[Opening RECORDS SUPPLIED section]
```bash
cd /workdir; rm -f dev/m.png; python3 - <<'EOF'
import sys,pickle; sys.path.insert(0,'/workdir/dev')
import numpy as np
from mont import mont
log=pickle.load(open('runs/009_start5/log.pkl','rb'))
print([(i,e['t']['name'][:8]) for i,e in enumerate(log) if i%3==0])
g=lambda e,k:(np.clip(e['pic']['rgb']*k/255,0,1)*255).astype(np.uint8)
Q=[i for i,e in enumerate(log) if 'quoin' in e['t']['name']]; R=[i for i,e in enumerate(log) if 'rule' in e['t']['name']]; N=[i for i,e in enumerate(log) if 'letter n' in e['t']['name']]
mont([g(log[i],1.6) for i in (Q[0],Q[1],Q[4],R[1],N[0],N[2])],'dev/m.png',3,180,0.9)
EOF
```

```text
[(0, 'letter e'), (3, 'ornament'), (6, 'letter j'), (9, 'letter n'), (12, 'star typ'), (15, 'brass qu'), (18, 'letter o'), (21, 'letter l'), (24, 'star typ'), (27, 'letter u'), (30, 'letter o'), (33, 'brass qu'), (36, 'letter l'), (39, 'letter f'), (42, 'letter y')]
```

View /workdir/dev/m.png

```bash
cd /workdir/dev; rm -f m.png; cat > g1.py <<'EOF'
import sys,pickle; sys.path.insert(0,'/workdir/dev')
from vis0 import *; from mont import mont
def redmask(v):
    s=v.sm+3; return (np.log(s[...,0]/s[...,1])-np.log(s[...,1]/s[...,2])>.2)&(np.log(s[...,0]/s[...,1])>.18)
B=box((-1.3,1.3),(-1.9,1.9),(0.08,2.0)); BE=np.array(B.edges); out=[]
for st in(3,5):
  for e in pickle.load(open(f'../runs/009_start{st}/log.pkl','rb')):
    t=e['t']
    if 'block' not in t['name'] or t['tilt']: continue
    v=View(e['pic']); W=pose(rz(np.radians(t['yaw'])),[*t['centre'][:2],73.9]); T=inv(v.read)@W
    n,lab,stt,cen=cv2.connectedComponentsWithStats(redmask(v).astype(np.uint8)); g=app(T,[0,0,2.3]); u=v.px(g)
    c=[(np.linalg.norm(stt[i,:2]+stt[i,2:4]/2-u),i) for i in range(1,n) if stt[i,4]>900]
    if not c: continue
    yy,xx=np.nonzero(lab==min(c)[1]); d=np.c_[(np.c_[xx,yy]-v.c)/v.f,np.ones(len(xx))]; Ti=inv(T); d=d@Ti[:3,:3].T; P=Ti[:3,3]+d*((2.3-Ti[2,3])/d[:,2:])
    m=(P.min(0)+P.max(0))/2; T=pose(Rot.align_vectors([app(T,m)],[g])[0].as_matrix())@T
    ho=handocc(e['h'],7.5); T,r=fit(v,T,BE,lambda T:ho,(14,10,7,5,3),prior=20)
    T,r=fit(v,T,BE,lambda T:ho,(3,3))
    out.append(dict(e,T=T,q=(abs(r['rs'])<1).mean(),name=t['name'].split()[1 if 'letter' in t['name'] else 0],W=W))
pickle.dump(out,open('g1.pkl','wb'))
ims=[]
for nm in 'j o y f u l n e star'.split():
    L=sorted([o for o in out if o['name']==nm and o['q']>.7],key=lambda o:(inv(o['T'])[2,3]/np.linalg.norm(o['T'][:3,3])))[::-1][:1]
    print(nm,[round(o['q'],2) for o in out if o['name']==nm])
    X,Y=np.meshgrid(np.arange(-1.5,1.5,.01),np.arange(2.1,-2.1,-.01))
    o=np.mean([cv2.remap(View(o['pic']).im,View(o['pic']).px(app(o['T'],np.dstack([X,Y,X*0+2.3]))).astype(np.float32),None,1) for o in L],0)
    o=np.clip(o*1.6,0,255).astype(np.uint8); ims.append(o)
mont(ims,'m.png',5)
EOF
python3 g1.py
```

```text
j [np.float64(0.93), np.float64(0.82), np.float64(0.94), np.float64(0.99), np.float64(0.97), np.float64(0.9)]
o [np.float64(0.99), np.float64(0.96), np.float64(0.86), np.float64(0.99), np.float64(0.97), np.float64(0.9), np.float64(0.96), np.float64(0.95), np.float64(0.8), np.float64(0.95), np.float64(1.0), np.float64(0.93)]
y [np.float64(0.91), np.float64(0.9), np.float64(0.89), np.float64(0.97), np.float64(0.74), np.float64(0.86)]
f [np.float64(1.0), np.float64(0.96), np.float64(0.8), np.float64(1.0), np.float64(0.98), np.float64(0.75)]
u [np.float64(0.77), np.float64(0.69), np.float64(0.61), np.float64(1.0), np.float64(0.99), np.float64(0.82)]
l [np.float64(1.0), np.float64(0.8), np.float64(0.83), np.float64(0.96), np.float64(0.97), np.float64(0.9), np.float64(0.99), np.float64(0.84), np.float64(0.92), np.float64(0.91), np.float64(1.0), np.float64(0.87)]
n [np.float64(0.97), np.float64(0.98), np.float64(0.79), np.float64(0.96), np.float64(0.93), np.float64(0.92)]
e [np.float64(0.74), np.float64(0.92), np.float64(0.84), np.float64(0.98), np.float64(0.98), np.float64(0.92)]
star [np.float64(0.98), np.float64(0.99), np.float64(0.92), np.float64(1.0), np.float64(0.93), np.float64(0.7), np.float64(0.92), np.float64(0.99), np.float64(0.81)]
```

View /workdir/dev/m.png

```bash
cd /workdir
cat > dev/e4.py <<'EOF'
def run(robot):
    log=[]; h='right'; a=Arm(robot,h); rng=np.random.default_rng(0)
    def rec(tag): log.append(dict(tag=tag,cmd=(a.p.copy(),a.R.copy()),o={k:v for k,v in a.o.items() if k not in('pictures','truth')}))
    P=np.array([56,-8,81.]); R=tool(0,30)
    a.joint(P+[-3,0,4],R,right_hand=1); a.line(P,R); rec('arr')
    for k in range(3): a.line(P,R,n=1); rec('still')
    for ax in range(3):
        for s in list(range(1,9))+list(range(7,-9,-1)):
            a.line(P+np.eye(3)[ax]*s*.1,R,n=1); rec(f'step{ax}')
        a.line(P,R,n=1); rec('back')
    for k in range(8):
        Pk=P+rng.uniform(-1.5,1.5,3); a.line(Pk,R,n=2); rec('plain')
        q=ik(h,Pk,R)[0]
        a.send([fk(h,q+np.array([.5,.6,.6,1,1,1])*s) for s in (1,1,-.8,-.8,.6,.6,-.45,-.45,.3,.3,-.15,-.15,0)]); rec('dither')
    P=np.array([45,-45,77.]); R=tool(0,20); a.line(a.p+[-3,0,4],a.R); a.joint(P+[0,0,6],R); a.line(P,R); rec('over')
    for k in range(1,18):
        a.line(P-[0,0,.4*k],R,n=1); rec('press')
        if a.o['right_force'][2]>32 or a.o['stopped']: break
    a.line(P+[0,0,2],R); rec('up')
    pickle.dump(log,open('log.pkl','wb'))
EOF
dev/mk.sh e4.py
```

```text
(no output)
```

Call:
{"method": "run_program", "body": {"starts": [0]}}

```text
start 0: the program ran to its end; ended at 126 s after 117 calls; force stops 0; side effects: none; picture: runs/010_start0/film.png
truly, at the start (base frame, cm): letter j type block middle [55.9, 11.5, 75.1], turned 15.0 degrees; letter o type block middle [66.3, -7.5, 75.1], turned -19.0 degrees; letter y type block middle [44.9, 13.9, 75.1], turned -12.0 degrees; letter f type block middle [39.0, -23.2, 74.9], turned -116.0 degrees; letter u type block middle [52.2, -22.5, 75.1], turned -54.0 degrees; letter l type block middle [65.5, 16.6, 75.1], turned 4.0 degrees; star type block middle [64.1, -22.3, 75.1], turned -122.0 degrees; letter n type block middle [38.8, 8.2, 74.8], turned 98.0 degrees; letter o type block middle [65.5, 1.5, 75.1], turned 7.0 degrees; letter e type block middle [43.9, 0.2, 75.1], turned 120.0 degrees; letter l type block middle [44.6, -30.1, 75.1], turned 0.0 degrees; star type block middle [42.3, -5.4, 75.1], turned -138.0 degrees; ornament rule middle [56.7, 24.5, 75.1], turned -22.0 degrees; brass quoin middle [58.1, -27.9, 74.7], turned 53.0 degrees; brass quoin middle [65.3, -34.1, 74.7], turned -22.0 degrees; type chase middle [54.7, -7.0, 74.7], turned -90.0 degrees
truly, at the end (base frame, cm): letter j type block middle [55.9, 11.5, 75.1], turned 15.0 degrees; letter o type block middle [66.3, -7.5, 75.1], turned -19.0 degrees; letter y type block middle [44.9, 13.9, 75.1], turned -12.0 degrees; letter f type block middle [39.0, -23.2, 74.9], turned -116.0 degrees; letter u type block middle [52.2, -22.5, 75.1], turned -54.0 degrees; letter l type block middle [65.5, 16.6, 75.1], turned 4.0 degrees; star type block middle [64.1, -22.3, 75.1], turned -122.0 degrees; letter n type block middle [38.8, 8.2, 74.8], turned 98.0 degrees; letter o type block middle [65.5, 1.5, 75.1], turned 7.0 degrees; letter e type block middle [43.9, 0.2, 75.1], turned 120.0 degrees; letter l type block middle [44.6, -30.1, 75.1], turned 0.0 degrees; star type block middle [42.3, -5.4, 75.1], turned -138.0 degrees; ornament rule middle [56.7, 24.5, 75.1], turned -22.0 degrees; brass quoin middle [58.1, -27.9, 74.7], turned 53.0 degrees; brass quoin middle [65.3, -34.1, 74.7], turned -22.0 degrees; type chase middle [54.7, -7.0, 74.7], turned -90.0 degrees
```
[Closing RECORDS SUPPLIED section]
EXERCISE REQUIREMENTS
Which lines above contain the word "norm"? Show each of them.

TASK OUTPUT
    c=[(np.linalg.norm(stt[i,:2]+stt[i,2:4]/2-u),i) for i in range(1,n) if stt[i,4]>900]
    L=sorted([o for o in out if o['name']==nm and o['q']>.7],key=lambda o:(inv(o['T'])[2,3]/np.linalg.norm(o['T'][:3,3])))[::-1][:1]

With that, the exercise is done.